Sit the piggy upright, facing away from you, leaning their back firmly against your tummy so that their genital area is exposed, with your hand and upper arm firmly supporting them and preventing them slipping down – in the position Felicity is in here. Using a pair of miniature round-ended scissors, trim the trickiest hairs between the legs. I find it easiest to break the area down into three sections in my mind: around the actual genitals, then the two spaces either side of the genitals up to the legs. . This is a very tricky part to trim short, particularly if the guinea pig kicks the back legs around, but with practice you will learn how to hold the leg still with the same hand you’re holding the pig with and to get a closer trim – but as long as you (safely) manage to get some length off the hair here, mainly around the genitals themselves, it will help.

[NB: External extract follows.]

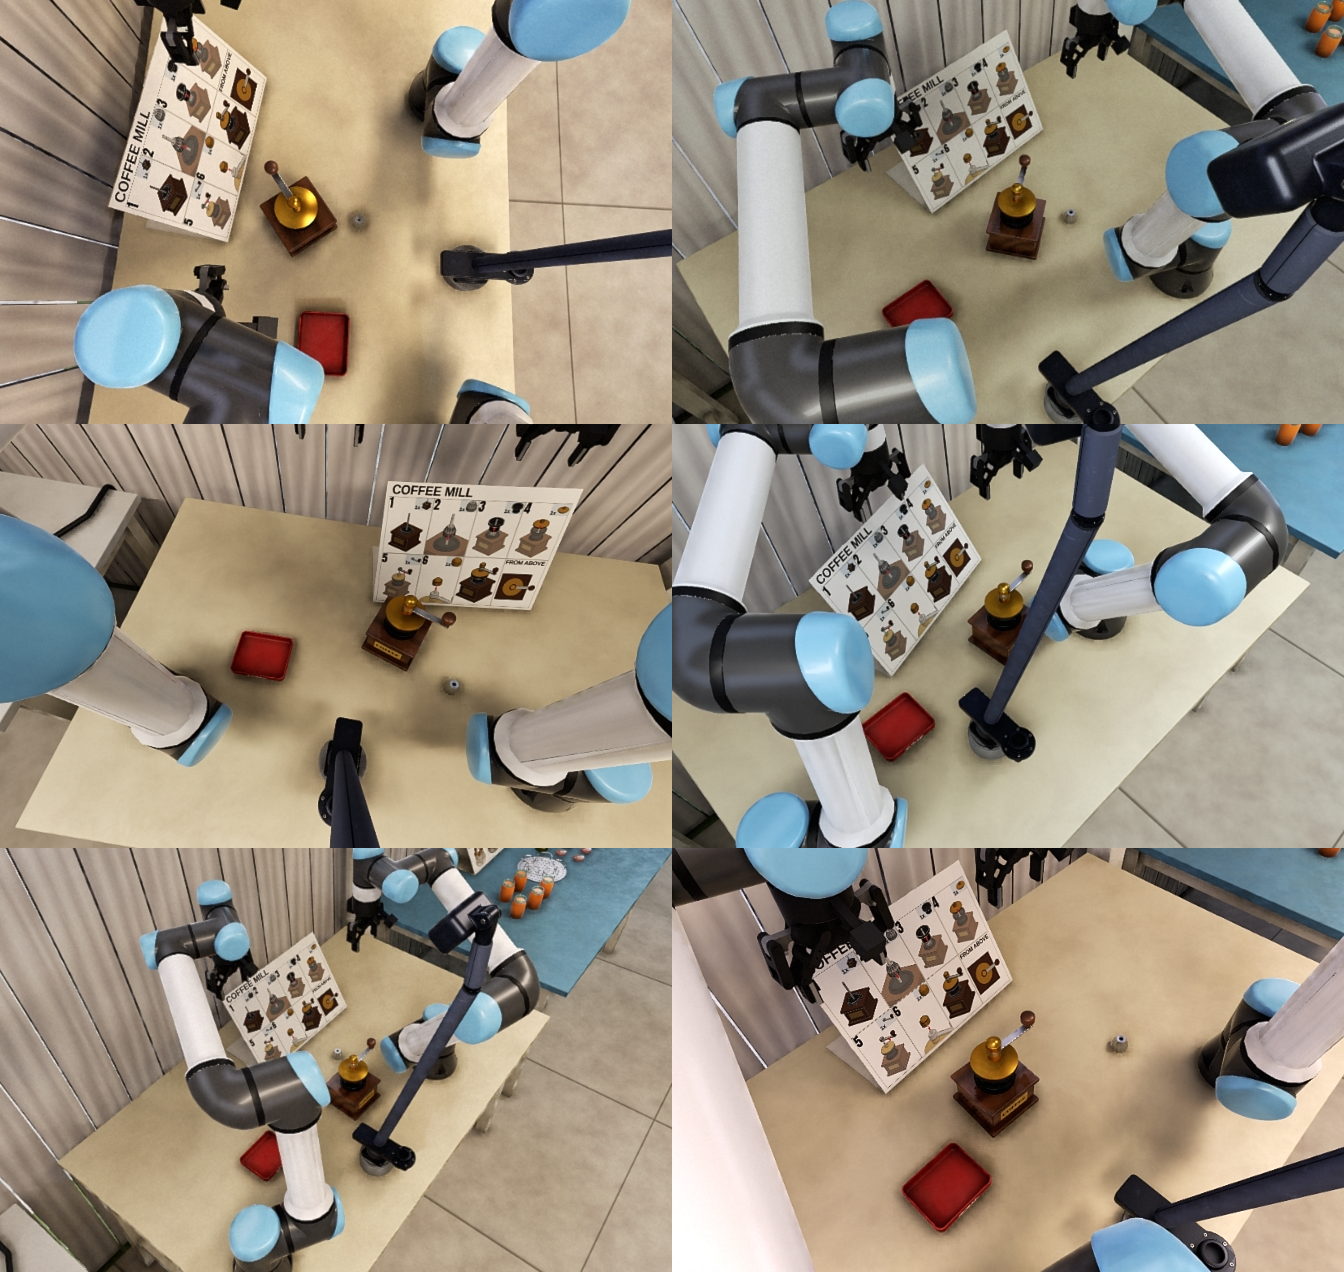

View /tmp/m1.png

Once you’ve done all that, you should more or less have a much tidier version of the long-haired guinea pig you started with. I gave Felicity an all-over trim so once I’d trimmed her sides and rear-end, I trimmed the layers all over the rest of her body. The one area to avoid trimming is on the head and face. I have yet to come across a case where trimming around the face is necessary. The hair is naturally shorter on the face no matter what the breed. The only exception is the Peruvian, however the fringe that droops down over the face originates from the back of the head. To trim the fringe, lift the hair away from the face and cut.

Oh yes, and perhaps I should have mentioned this first, but hopefully you are reading this before trimming…you should be wearing old clothes while doing this as you WILL end up covered head to toe in guinea pig hair!